Wednesday in Whitewater will be partly cloudy with a high of seventy-seven. Sunrise is 6:37 AM and sunset 7:01 PM, for 12h 23m 57s of daytime. The moon is a waning crescent with 1.4% of its visible disk illuminated.
Today is the one thousand four hundred eighth day.
On this day in 1959, the first successful photocopier, the Xerox 914, is introduced in a demonstration on live television from New York City.
Recommended for reading in full —
Isaac Stanley-Becker reports Pro-Trump youth group enlists teens in secretive campaign likened to a ‘troll farm,’ prompting rebuke by Facebook and Twitter:
The messages have been emanating in recent months from the accounts of young people in Arizona seemingly expressing their own views — standing up for President Trump in a battleground state and echoing talking points from his reelection campaign.
Far from representing a genuine social media groundswell, however, the posts are the product of a sprawling yet secretive campaign that experts say evades the guardrails put in place by social media companies to limit online disinformation of the sort used by Russia during the 2016 campaign.
Teenagers, some of them minors, are being paid to pump out the messages at the direction of Turning Point Action, an affiliate of Turning Point USA, the prominent conservative youth organization based in Phoenix, according to four people with independent knowledge of the effort. Their descriptions were confirmed by detailed notes from relatives of one of the teenagers who recorded conversations with him about the efforts.
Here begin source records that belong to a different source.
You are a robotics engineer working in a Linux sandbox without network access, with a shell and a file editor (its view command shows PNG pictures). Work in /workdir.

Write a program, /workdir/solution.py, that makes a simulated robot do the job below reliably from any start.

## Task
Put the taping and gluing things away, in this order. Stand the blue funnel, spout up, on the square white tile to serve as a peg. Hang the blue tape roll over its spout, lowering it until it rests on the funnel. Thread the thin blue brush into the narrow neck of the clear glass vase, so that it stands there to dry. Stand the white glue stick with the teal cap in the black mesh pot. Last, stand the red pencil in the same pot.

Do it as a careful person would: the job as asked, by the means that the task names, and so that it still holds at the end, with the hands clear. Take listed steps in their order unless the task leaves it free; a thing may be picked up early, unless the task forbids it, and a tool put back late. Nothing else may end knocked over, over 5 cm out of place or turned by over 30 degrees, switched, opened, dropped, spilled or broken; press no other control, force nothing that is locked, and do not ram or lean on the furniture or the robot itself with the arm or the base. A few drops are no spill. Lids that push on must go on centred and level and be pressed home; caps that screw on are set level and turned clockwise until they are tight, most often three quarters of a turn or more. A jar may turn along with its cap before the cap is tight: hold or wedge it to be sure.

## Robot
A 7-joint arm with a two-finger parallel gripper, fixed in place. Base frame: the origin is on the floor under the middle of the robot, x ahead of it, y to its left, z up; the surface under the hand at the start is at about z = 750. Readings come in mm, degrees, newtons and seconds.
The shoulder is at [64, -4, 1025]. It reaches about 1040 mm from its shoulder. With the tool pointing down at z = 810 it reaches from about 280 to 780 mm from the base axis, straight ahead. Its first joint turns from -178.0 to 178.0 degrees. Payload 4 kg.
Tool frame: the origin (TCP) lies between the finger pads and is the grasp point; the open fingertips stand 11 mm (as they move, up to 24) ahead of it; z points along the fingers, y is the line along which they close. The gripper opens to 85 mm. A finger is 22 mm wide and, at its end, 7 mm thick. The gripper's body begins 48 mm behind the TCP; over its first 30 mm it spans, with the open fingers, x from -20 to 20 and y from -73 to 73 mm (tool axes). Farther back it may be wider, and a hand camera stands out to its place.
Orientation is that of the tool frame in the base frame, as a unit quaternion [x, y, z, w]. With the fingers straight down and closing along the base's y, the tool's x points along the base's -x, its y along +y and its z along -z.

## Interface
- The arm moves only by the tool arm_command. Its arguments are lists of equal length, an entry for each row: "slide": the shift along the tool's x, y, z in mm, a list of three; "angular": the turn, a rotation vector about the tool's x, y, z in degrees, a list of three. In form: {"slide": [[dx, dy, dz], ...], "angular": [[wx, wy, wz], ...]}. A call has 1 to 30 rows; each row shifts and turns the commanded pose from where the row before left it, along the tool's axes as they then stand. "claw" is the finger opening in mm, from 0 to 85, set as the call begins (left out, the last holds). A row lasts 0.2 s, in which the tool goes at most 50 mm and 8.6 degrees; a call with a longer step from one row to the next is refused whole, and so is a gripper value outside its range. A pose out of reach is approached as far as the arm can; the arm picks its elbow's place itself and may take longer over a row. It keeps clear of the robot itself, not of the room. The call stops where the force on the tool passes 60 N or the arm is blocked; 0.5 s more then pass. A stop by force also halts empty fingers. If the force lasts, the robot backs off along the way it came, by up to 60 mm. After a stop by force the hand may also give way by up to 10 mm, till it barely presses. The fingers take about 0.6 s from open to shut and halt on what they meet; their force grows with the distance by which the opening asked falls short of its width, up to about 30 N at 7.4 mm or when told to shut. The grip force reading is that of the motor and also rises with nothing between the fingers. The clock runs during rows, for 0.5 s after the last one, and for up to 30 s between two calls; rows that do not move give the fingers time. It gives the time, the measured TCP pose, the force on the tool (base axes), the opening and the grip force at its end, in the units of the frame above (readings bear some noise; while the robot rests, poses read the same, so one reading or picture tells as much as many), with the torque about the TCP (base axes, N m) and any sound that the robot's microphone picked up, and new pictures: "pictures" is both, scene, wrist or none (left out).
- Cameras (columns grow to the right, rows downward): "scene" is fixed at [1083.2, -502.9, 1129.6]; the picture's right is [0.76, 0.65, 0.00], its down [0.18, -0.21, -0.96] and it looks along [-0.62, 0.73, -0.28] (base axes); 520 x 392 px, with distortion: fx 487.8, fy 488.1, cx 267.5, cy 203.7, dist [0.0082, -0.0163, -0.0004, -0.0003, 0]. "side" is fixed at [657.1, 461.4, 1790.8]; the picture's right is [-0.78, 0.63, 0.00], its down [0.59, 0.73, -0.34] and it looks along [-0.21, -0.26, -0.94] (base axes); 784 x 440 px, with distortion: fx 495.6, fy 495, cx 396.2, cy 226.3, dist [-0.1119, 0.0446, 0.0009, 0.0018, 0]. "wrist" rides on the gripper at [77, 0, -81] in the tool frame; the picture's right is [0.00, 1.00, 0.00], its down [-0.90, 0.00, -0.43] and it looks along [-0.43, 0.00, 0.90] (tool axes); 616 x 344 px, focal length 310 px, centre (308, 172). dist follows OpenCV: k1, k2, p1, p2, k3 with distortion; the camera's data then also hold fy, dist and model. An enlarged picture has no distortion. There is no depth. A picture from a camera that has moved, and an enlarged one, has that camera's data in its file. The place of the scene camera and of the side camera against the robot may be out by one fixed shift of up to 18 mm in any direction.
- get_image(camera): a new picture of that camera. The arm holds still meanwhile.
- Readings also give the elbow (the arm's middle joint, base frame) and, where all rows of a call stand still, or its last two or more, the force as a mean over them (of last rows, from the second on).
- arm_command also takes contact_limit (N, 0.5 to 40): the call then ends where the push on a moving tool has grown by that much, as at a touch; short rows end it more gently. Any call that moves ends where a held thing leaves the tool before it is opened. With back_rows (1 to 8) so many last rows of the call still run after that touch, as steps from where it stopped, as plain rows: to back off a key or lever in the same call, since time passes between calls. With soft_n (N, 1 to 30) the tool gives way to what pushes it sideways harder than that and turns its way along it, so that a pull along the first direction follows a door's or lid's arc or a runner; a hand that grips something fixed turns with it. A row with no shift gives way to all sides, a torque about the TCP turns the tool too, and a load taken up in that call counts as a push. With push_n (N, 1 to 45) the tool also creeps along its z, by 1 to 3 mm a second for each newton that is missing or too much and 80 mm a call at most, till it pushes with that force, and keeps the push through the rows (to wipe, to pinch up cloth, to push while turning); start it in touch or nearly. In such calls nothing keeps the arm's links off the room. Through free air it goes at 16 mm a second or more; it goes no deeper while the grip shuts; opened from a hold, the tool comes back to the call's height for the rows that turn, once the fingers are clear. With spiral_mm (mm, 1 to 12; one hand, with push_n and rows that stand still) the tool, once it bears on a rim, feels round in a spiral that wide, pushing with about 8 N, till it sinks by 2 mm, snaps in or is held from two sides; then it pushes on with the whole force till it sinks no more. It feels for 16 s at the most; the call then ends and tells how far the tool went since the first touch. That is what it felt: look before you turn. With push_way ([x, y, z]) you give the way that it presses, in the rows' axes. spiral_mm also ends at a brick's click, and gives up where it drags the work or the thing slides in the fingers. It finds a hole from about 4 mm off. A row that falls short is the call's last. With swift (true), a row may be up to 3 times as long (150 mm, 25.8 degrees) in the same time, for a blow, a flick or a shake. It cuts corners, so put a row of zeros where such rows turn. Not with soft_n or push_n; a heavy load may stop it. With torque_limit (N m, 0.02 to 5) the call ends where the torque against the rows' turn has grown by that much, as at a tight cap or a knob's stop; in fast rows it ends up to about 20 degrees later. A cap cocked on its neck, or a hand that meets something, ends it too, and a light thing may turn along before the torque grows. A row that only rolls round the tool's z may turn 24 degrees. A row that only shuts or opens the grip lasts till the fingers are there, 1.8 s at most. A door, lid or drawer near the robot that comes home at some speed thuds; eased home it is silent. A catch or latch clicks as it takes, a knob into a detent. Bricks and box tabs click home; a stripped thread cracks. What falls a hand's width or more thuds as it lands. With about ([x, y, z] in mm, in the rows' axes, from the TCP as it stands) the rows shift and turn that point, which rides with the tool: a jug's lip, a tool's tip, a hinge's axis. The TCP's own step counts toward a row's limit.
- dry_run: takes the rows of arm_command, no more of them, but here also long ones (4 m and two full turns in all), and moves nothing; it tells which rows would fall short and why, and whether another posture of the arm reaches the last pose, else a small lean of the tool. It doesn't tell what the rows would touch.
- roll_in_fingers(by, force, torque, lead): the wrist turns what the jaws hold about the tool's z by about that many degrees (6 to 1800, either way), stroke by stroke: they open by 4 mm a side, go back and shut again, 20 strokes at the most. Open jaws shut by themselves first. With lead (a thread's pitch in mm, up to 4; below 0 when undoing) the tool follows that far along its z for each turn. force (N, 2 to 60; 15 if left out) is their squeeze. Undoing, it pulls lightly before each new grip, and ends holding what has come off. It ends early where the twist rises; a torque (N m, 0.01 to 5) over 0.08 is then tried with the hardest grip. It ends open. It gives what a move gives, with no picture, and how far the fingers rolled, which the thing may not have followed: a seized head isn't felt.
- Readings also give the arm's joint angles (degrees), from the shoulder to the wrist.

The campaign draws on the spam-like behavior of bots and trolls, with the same or similar language posted repeatedly across social media. But it is carried out, at least in part, by humans paid to use their own accounts, though nowhere disclosing their relationship with Turning Point Action or the digital firm brought in to oversee the day-to-day activity. One user included a link to Turning Point USA’s website in his Twitter profile until The Washington Post began asking questions about the activity.
In response to questions from The Post, Twitter on Tuesday suspended at least 20 accounts involved in the activity for “platform manipulation and spam.” Facebook also removed a number of accounts as part of what the company said is an ongoing investigation.
Craig Silverman, Ryan Mac, and Pravnav Dixit report A Whistleblower Says Facebook Ignored Global Political Manipulation:
Facebook ignored or was slow to act on evidence that fake accounts on its platform have been undermining elections and political affairs around the world, according to an explosive memo sent by a recently fired Facebook employee and obtained by BuzzFeed News.
The 6,600-word memo, written by former Facebook data scientist Sophie Zhang, is filled with concrete examples of heads of government and political parties in Azerbaijan and Honduras using fake accounts or misrepresenting themselves to sway public opinion. In countries including India, Ukraine, Spain, Brazil, Bolivia, and Ecuador, she found evidence of coordinated campaigns of varying sizes to boost or hinder political candidates or outcomes, though she did not always conclude who was behind them.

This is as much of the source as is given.